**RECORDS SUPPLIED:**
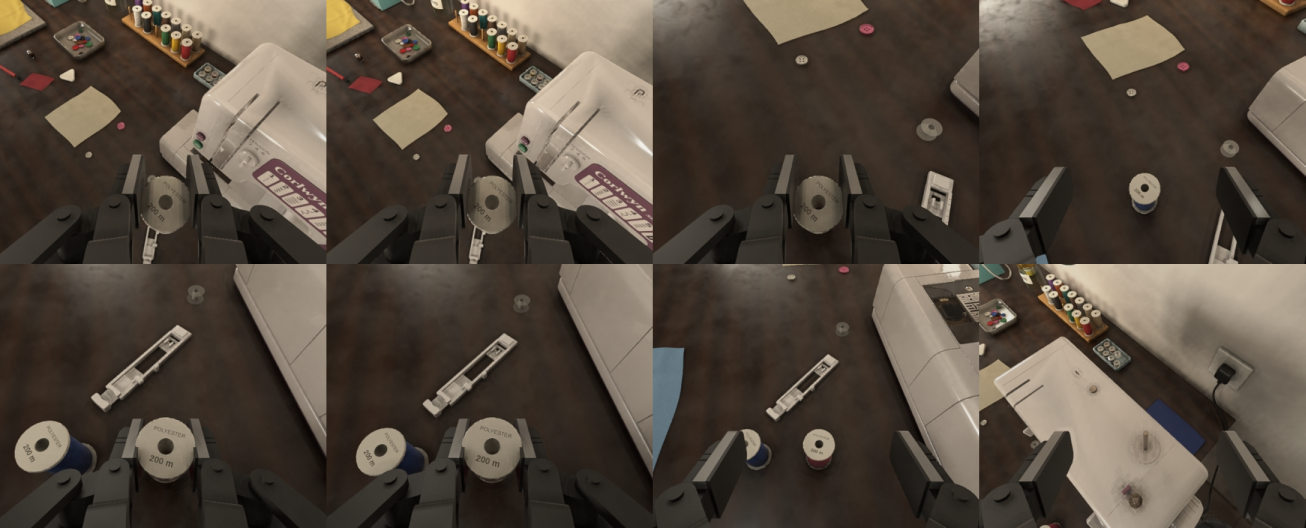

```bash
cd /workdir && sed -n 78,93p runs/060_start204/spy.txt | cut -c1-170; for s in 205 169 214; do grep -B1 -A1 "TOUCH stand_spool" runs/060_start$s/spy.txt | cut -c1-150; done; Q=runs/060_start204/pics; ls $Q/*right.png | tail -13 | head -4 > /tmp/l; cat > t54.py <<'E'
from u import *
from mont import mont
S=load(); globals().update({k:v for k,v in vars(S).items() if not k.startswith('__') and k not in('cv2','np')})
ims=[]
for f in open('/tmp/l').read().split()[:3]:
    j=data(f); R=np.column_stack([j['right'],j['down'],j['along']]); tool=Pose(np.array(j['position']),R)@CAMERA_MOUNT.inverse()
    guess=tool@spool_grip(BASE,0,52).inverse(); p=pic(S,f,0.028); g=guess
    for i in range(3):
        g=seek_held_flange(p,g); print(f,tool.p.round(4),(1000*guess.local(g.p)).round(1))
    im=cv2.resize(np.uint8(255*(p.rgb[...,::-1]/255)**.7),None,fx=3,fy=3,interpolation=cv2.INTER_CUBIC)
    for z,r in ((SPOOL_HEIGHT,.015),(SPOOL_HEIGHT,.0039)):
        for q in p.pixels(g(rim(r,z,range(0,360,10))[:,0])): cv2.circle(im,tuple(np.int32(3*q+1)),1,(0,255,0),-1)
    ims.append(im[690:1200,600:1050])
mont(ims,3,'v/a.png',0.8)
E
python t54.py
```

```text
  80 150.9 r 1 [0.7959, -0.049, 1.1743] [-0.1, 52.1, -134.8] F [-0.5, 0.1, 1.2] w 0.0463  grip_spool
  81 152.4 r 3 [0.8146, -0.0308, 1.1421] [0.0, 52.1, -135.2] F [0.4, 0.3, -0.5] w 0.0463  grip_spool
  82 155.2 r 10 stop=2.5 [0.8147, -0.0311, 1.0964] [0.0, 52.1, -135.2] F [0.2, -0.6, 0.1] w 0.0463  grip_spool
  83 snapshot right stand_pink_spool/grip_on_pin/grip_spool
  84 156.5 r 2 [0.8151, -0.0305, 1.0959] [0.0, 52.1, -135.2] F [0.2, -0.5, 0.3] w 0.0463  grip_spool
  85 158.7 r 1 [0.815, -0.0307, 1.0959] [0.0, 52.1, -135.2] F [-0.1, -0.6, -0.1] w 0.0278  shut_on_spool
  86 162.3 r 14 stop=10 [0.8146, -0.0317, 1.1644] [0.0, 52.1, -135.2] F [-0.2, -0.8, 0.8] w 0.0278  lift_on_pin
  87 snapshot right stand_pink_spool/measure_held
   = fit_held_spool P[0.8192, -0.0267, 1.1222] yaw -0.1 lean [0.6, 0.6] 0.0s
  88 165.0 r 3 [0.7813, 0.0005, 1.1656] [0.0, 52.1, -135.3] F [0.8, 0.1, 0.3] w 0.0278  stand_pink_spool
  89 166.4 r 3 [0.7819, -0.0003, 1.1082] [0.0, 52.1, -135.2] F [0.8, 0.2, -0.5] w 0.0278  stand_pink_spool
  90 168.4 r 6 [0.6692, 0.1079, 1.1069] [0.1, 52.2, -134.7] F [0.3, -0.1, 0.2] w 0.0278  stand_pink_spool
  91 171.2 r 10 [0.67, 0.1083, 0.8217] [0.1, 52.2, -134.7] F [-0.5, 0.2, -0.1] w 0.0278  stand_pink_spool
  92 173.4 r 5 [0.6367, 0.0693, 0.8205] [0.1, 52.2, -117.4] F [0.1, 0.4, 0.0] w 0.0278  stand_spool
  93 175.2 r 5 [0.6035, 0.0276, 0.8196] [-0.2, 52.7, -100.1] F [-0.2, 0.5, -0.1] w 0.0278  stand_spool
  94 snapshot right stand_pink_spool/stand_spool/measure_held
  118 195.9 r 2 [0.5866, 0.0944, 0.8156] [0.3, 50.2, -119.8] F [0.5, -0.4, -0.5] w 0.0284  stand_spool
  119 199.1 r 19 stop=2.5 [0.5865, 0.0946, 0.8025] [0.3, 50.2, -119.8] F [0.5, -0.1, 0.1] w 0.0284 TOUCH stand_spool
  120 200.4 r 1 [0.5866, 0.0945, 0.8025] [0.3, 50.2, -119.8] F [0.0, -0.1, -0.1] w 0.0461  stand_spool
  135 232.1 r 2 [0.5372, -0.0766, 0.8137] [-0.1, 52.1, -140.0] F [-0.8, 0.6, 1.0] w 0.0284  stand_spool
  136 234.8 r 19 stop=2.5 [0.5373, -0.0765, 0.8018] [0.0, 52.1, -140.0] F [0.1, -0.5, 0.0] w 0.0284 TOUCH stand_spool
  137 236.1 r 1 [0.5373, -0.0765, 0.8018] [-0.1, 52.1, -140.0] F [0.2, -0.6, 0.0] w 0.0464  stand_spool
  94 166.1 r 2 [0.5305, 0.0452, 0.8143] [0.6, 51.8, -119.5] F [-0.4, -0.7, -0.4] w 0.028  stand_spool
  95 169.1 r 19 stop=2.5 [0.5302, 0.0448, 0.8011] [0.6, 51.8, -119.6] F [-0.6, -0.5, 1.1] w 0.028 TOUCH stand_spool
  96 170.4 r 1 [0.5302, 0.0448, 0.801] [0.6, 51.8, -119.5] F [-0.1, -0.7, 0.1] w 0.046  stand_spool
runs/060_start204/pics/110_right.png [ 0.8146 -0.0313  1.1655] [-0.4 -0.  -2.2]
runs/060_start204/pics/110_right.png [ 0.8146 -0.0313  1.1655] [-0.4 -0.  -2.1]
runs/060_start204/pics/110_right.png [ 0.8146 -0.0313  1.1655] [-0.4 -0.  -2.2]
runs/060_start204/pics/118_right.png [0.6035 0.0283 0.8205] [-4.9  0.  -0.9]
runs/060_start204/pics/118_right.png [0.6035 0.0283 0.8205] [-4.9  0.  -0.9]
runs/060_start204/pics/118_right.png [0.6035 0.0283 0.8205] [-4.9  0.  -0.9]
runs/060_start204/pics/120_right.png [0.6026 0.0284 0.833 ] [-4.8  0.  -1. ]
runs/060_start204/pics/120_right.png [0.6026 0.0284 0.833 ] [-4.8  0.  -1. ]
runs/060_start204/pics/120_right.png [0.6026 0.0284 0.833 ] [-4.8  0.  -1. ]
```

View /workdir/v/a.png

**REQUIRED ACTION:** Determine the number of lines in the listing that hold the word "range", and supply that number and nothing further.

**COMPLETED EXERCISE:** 2